Grâce à une association d’idées, nous avons vu des objets inertes et insignifiants comme des bonnets de nuit devenir un foyer intense de plaisir ; si l’on remplace, dans les mêmes conditions, l’objet inerte par l’acte indifférent d’une personne, l’acte produira également, par association d’idées, une impression agréable. Si l’acte est douloureux, comme la flagellation donnée par une main de femme, il pourra également acquérir, par association d’idées, la propriété de paraître agréable. Alors, chose bizarre, le phénomène sera à double face. Directement, la blessure faite par la main aimée sera douloureuse — et indirectement, par association d’idées, elle sera voluptueuse ; de là ce double caractère, opposé et contradictoire, du même fait. C’est bien ce qui s’est passé chez Rousseau. S’il aime se courber, se prosterner, s’aplatir devant une maîtresse adorée, s’il appelle les coups d’une blanche main sur son échine, c’est que ces divers actes, quoique douloureux pour la sensibilité physique et morale, ont acquis, par association, la propriété d’éveiller la volupté.

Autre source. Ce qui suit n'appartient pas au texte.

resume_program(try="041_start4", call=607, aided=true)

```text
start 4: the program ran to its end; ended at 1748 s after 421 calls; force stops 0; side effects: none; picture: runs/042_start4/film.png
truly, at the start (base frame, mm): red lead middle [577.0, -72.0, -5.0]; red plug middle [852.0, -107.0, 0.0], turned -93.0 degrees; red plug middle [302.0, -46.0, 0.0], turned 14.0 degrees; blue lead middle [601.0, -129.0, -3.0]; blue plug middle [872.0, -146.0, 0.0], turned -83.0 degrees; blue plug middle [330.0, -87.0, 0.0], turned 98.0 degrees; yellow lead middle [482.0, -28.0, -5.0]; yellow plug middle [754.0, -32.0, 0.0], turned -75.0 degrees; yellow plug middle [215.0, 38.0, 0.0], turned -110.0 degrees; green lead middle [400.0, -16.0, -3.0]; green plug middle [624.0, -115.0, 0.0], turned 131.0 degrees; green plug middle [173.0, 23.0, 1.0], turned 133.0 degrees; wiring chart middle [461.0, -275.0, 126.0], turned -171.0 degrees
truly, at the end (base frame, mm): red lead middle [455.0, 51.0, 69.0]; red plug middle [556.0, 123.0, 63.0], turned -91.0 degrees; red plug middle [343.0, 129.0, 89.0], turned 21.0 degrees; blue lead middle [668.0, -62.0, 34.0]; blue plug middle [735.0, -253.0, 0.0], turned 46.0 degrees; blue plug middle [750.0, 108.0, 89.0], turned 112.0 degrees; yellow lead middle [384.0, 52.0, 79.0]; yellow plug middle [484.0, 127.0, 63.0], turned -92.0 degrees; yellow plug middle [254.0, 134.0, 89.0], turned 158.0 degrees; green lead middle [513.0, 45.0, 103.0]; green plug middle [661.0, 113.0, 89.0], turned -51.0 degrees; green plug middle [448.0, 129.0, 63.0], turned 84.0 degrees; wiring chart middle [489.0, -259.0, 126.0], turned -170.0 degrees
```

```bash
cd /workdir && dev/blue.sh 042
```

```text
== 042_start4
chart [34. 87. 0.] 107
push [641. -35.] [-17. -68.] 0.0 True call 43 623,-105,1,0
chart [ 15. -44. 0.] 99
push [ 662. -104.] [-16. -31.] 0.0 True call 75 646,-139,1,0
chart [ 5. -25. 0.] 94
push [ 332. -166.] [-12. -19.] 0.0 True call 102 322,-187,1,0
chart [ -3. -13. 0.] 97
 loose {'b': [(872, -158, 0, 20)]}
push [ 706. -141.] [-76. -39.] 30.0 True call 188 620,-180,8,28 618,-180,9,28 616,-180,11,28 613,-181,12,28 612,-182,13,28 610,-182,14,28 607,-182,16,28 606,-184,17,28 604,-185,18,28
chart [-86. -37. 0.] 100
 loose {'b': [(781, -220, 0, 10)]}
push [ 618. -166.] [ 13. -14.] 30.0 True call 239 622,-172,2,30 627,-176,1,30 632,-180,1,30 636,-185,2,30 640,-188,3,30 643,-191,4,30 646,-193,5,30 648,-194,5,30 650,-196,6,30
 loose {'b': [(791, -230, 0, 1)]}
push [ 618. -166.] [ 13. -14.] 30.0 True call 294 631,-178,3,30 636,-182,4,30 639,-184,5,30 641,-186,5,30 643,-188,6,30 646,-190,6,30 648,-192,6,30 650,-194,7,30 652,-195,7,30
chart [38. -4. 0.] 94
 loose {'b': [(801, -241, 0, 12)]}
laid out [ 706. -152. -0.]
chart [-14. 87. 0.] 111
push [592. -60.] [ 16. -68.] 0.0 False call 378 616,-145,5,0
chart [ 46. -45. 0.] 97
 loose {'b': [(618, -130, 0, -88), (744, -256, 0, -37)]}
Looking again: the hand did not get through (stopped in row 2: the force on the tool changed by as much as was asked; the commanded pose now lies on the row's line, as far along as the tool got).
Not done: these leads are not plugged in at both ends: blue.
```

De même que tel malade adore un bonnet de nuit, ou un clou de bottine, lui il adore la souffrance physique causée par une femme. C’est une dernière espèce de fétichisme, ce n’est pas la moins étrange.

Remarquons encore que ce qui donne à ce phénomène un caractère à part, c’est qu’il réside dans l’accolement de deux sentiments contraires. L’acte douloureux en lui-même devient agréable non par les idées accessoires qu’il réveille par les sentiments dérivés qui se sont joints à lui. Aussi, la juxtaposition de ces deux sentiments opposés produit-elle les mêmes effets de contraste que la juxtaposition de deux couleurs complémentaires, le vert et le rouge.

IV

Il ne suffit point de réunir des faits, il faut les comprendre et les expliquer. Essayons de tirer quelques conclusions des observations que nous avons réunies sur le fétichisme.

Le fétichisme amoureux pourrait être compris sous cette rubrique générale des rapports entre l’instinct sexuel et les excitations sensorielles ; mais il occupe une place à part dans ce vaste sujet.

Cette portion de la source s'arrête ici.